The overlay's bitstream and related files (.tcl and.hwh) can be found in /bnn/src/network/output/bitstream/. Let's list on this directory:
// sfcW1A1-Zybo-Z7.bit PL Bitstream.
// sfcW1A1-Zybo-Z7.hwh Hardware definition file.
// sfcW1A1-Zybo-Z7.tcl Hardware configuration file.
All three files conform the PYNQ overlay for our SFC model. Now, you can proceed with the PYNQ integration step.
Goal: Integrate the SFC model and the Zybo-Z7 plattform to the BNN-PYNQ module to perform inference.
Firstly, an installation of the bnn package is required. Follow the instructions in the BNN-PYNQ repository to install the python package on my Zybo-Z7 running PYNQ linux distro. Afterwards, some modifications had to be done for the package to support my board.
Locate my BNN-PYNQ python installation directory and got to the ./bnn/src/network directory. On my board running PYNQ 2.4, the bnn package directory is: /usr/local/lib/python3.6/dist-packages/bnn/.
Copy the three SFC overlay files from Section3 to my Zybo-Z7, directory./bnn/bitstreams/Zybo-Z7/ using scp.
Also, copy the packed weights and thresholds from Section2 to the Zybo-Z7, directory ./bnn/params/mnist/sfcW1A1.
To integrate the bnn python wrapper to the Zybo-Z7 board, the file ./bnn/bnn.py and ./bnn/__init__.py need to be modified. Allow bnn.py to recognize your board and network. Also, remember to add a reference to your network in __init__.py as an available parameter ( NETWORK_SFCW1A1 in my case ).
One more step to go! The helper library needs to be compiled on your board.

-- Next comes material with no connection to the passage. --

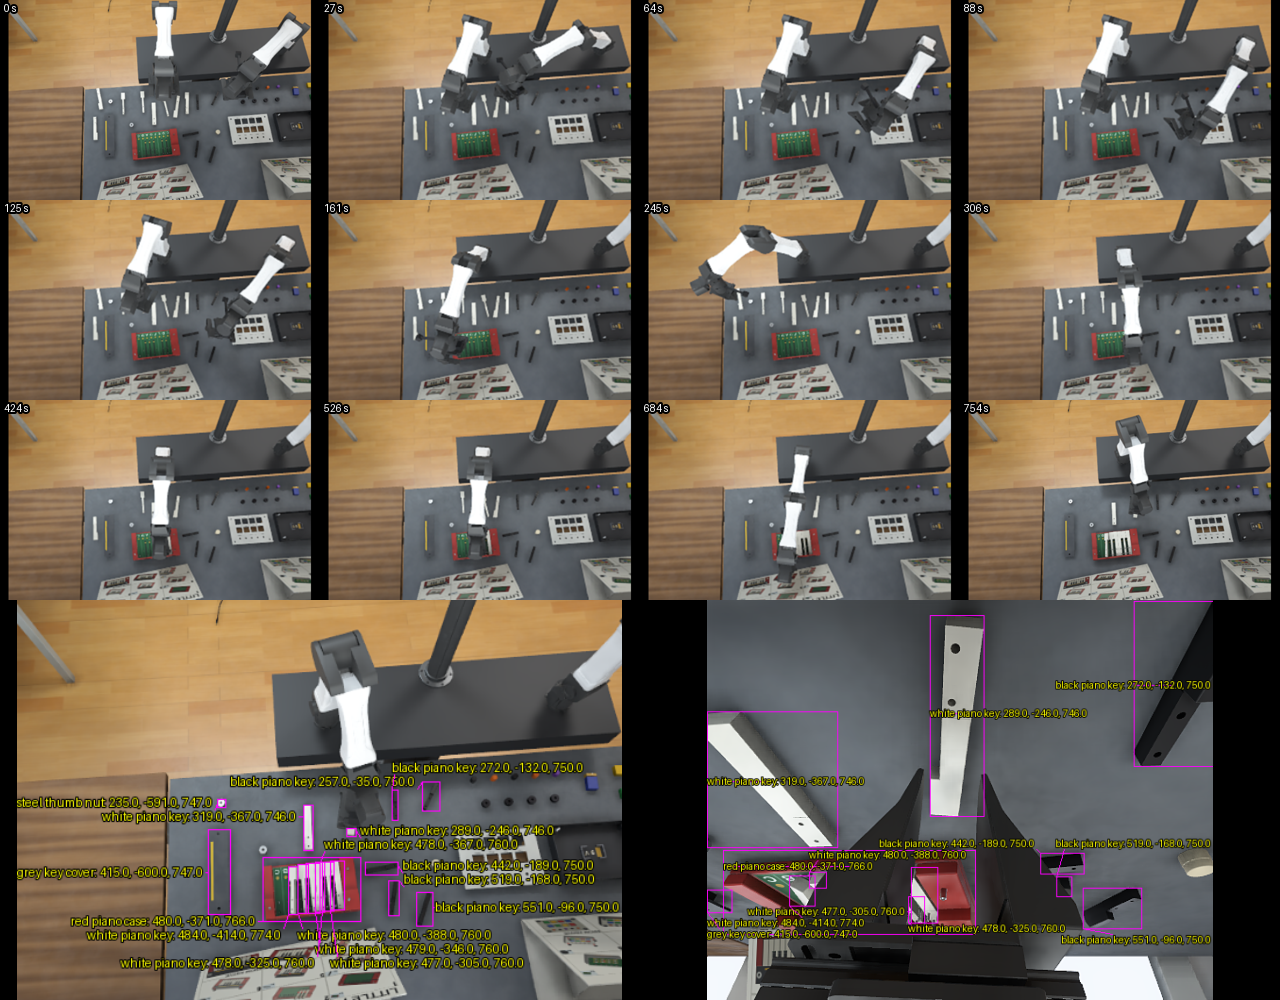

You need to transfer the files main_python.cpp and config.h that define the characteristics of our NN model into PYNQ to compile the helper library.
To do so, copy the directories hw and sw you created in Section 2 of this post to the ./bnn/src/network/sfcW1A1 directory of the Zybo-Z7.
Before the library can be compiled, you should modify the file make-sw.sh present in./bnn/src/network/ to account for the Zybo-Z7.
Afterwards, ssh to the Zybo-Z7, reach./bnn/src/network and run:
./make-sw sfcW1A1 python_hw
After completion, the python_hw-sfcW1A1-Zybo-Z7.so library gets compiled on the board at ./bnn/src/network/output/sw/. Move it to a new directory at ./bnn/libraries/Zybo-Z7/.
Finally, with the library in place and the python wrapper modified you should be good to go!
Goal: Test the SFC network in terms of accuracy and speed.
Note: This test works only for the SFC network, trained for MNIST. Different networks or trainings need different notebooks, so this section is specific to the SFC network trained for MNIST.
After installing the bnn package, connect to the PYNQ jupyter notebook using your browser.
Check out the bnn directory, open SFCW1A1_MNIST.ipynb and run it!
We have 95.71% accuracy at 5.12us per image.
Congrats! We have implemented and tested a BNN on the small Zybo-Z7-10.